Be Kind to Your Community
As news around the virus continues to unfold, understand everyone will react and respond differently. Offer kindness and grace, don’t judge, and remember this is completely unprecedented and we’re all doing our best.
I also asked y’all for more ideas on Instagram Stories and you really delivered! Here are the awesome ways y’all are helping in your communities…
- Buy the really good chocolate at the checkout line, then give it to the cashier! (Some of you do this with gift cards, too!)
- Order takeout, and give the driver a hefty tip!
- Make meals for older family members and drop them on the porch.
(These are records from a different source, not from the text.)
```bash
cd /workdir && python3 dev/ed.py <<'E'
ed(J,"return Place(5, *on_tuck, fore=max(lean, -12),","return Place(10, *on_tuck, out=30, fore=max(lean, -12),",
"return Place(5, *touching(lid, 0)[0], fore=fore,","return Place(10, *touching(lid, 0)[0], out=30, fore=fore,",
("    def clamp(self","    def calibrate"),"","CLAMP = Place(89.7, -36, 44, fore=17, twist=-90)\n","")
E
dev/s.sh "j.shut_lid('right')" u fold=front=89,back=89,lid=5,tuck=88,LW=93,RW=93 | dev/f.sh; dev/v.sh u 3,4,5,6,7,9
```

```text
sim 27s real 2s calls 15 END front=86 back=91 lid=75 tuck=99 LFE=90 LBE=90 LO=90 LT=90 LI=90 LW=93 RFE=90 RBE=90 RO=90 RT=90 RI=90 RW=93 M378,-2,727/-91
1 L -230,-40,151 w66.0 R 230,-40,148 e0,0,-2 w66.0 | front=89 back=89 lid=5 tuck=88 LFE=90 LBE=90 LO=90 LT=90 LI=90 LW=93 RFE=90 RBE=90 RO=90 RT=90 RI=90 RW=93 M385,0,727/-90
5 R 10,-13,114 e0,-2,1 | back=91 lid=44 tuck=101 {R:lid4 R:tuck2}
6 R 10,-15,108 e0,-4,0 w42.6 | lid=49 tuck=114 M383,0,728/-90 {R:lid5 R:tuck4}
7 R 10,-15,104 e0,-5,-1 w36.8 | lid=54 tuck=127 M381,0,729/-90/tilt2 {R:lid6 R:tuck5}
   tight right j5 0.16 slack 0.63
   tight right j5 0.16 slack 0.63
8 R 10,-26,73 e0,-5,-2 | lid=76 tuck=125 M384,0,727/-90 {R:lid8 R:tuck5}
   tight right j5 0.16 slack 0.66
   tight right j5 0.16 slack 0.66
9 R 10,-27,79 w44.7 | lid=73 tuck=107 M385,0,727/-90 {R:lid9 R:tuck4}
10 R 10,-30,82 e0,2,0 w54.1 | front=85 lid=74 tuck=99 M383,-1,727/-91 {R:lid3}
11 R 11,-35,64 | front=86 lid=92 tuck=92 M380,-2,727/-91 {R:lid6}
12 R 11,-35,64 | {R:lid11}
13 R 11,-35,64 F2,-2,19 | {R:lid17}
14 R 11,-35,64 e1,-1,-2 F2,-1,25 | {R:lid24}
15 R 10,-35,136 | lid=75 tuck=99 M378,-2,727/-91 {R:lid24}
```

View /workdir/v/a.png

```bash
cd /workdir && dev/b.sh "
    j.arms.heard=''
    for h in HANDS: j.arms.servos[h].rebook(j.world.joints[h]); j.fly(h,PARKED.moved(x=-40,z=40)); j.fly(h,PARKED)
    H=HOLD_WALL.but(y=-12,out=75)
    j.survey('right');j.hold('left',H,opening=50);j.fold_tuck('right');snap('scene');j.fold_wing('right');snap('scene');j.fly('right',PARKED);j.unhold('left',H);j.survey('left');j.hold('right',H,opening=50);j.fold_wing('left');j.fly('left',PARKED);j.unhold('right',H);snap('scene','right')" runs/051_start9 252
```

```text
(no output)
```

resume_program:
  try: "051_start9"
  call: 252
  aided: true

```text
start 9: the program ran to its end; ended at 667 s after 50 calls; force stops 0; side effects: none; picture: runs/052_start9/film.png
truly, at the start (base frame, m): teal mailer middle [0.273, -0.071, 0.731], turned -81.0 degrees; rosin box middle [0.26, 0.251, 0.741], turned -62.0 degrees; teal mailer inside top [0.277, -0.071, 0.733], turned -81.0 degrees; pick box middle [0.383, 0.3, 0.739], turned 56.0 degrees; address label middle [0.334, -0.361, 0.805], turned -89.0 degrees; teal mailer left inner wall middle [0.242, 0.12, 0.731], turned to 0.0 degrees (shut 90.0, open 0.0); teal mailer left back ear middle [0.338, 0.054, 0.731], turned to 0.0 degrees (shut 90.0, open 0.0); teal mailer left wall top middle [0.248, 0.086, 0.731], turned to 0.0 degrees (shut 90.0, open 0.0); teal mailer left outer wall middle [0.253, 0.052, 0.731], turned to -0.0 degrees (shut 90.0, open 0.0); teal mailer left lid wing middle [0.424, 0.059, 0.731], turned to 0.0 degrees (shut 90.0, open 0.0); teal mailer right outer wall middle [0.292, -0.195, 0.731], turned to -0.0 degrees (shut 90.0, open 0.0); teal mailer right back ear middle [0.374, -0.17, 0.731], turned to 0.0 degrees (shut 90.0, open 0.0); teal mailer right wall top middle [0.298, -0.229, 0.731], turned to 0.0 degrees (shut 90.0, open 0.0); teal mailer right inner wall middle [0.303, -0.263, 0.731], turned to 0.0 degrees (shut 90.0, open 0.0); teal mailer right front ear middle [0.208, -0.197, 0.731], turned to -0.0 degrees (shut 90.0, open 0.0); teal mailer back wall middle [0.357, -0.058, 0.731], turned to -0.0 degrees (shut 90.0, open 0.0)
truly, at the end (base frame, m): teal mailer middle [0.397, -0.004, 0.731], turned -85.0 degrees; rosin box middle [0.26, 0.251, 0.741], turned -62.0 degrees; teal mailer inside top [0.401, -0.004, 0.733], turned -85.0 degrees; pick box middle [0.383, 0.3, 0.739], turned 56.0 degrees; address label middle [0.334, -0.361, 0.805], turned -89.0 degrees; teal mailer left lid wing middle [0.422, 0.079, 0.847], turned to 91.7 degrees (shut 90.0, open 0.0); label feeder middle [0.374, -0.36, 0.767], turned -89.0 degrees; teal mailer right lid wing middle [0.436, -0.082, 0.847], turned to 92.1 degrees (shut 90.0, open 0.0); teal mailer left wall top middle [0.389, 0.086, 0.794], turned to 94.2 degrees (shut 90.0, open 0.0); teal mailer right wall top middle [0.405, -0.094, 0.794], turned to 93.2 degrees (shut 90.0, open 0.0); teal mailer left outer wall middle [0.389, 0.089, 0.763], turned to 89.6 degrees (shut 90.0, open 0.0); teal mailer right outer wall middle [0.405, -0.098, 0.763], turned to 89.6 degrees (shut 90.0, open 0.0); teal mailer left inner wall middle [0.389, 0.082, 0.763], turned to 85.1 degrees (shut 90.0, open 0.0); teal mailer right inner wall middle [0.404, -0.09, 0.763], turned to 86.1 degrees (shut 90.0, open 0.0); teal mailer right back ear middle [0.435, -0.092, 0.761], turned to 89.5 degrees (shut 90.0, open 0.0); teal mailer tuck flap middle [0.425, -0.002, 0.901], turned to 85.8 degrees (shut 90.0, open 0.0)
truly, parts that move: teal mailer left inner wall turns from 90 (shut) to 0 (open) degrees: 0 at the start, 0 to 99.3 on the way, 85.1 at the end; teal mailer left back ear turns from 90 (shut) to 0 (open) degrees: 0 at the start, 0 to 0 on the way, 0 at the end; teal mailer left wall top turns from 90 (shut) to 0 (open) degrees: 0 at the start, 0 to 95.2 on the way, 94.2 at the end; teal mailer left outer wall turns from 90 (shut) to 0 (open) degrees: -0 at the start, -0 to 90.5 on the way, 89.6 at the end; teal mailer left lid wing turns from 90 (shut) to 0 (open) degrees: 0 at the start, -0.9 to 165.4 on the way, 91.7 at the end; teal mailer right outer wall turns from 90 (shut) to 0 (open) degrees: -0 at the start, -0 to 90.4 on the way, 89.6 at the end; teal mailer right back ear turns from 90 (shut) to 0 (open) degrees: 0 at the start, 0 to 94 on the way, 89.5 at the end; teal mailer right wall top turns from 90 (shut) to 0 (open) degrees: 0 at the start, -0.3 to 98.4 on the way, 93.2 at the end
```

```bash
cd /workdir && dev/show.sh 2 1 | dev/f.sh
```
- Write letters to friends and family… a great way for kids to practice handwriting and letter-writing, too!
- Smile at everyone you see!
- Assemble activity packets for local seniors.
- Run errands for the elderly and moms with small children.
- Send gift cards or flowers to healthcare workers.
- Leave gift cards or sealed treats for your mail carrier, delivery drivers, etc.
- Send cards and kid’s drawings to nursing homes.
- Pay for the person behind you in the drive-thru line (one of you does this at the grocery store!).
- Pitch in as a neighborhood and cater lunch to your nearby grocery store/hospital.
- Leave chalk messages on friends’ and neighbors’ sidewalks and driveways.
- Sew face masks for health care workers.
- Paint ‘happy rocks’ and hide them around the neighborhood for ‘discovering.’
- Make encouraging signs for your yard or window.
- Have food delivered to others… helps restaurants and them!
- Hang shamrocks in your window for kids to ‘hunt’ during walks.
- Check with neighbors before going to the grocery store to cut down on the number of people going.
- Give your housekeeper/nanny time off with pay.
- Hang Christmas lights and decor on your house to cheer up walking neighbors.
- Send encouraging emails to friends and family.
- Order from local restaurants and boutiques.
- Drop flowers, puzzles, activity books on a neighbor’s porch.
- Donate to local diaper banks.
- Help distribute food to school families.
Finally, help by asking! Ask those around you how you can help them! If you can maintain your normal salary while working from home, can you help someone who can’t? Are there people who provide you with services who you can support in the interim (babysitters, house cleaners, beauty workers, exercise teachers)?
Keep tabs on those close to you and look out for one another. And remember, lovebugs, we can do this together!!